El diccionario de la Real Academia Española (RAE) no reconoce el término «reaprender», un neologismo con el que se alude a la acción y al efecto de aprender algo de nuevo. Es un concepto que se utiliza con frecuencia en el ámbito de la educación para enunciar el proceso de aprender de nuevo desde una perspectiva diferente a la utilizada originalmente. Intencionadamente, traigo al caso el vocablo porque a lo que con él aludiré no solo no es desconocido sino que, por el contrario, se produce reiteradamente en numerosos territorios y civilizaciones a lo largo de la historia.

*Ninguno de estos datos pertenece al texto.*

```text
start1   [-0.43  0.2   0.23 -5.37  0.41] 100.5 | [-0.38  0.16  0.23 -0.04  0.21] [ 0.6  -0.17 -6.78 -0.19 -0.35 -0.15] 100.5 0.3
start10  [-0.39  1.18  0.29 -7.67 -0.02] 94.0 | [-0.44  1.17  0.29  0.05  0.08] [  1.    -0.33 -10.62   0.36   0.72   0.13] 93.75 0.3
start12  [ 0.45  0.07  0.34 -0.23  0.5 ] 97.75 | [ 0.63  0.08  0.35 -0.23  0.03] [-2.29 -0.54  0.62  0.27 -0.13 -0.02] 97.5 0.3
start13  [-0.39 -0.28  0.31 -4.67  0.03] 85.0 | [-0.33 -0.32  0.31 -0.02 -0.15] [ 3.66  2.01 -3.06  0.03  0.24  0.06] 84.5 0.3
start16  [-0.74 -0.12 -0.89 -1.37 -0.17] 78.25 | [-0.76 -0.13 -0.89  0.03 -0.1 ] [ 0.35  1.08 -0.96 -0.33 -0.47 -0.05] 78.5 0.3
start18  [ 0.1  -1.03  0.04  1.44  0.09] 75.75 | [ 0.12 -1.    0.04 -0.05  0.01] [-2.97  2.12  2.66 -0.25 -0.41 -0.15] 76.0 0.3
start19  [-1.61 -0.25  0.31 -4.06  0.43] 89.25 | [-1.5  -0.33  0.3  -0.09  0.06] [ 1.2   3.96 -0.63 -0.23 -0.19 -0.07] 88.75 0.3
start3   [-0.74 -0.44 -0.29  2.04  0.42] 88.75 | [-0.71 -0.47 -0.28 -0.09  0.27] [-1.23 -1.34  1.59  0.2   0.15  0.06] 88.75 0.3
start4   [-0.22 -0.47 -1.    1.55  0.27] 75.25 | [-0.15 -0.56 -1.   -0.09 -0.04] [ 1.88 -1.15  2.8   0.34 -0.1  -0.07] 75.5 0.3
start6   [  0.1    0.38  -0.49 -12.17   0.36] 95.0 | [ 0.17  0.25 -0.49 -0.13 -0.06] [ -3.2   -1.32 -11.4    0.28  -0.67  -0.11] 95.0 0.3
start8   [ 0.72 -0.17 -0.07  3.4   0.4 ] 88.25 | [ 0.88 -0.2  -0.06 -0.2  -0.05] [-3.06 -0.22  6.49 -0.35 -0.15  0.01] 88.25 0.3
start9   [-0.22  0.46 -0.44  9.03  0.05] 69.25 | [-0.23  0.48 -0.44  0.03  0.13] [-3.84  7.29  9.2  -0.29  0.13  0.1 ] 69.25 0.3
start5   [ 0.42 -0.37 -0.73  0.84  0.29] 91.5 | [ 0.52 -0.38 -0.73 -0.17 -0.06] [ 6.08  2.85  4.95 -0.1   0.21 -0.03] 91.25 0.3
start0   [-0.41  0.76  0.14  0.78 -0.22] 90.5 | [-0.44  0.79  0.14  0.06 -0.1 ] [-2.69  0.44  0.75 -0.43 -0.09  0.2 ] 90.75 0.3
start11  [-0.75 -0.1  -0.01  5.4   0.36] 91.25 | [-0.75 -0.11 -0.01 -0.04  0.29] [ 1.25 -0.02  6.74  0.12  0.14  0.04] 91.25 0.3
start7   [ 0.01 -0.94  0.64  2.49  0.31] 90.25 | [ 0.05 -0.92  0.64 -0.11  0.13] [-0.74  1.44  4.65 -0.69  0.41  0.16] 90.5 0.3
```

A menudo nos echamos las manos a la cabeza al conocer detalles que desvelan el alcance que tiene la corrupción en el mundo actual. Olvidamos, estoy seguro que sin maldad ni torcida intención, que la corrupción en la antigua Roma —por mencionar un ejemplo paradigmático— tenía dimensiones muy superiores, como subrayan y argumentan los mismos autores clásicos y también reconocidos estudiosos del clasicismo. Tanto en los tiempos de la República como en los años del Imperio se compraban votos y cargos, se amañaban elecciones a través de una prolija concatenación de fraudes electorales, se llevaban a cabo apropiaciones indebidas, se cobraban comisiones, se producían acumulaciones fraudulentas, proliferaban las estafas, eran habituales las extorsiones y el cobro de impuestos inflados. De igual forma, eran notorios los sobornos, los cohechos o la ingeniería contable retribuida con obsequios encubiertos. También eran cicateras la administración justicia y la gestión de los asuntos públicos, sustentadas a menudo en conductas dolosas que se resarcían con generosos donativos en metálico. Nihil novum sub sole.
Pero si algo nos muestra la historia es que todas las sociedades, las gobernadas por dictadores despiadados y las que administran representantes bien intencionados, se desmoronan y perecen con el tiempo. Le ocurrió al imperio mongol, al romano, al español, al británico y a la Unión Soviética por citar algunos de los regímenes políticos que más se expandieron en diferentes periodos históricos. Y así continuará ocurriendo.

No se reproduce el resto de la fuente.